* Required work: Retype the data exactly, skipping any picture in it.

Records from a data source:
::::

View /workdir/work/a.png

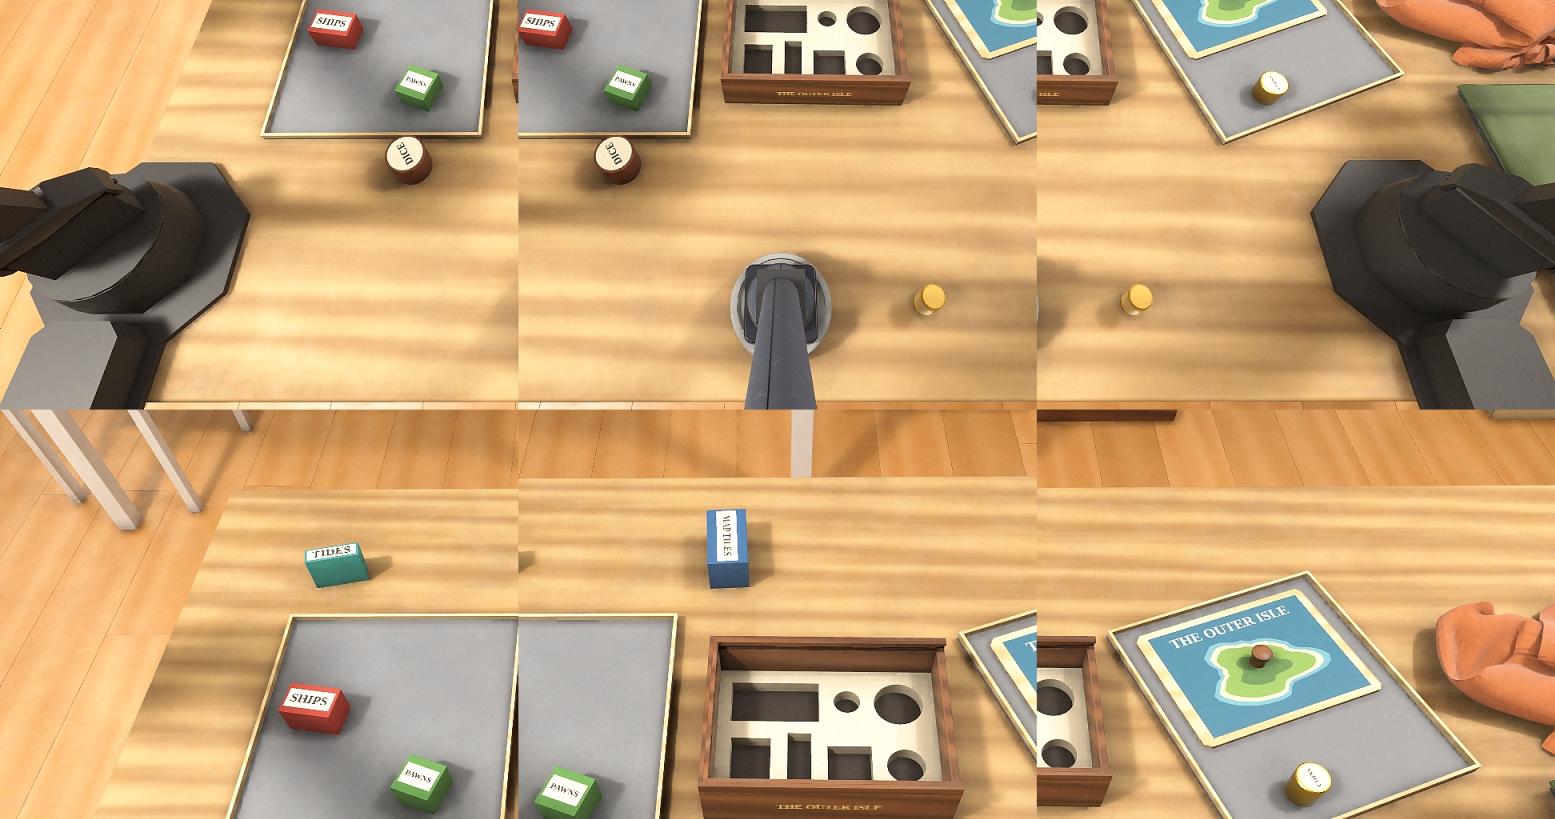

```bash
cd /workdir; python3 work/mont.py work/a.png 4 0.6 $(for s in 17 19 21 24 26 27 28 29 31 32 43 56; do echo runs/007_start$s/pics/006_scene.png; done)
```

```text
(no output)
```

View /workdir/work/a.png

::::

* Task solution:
View /workdir/work/a.png


```bash
cd /workdir; python3 work/mont.py work/a.png 4 0.6 $(for s in 17 19 21 24 26 27 28 29 31 32 43 56; do echo runs/007_start$s/pics/006_scene.png; done)
```

```text
(no output)
```

View /workdir/work/a.png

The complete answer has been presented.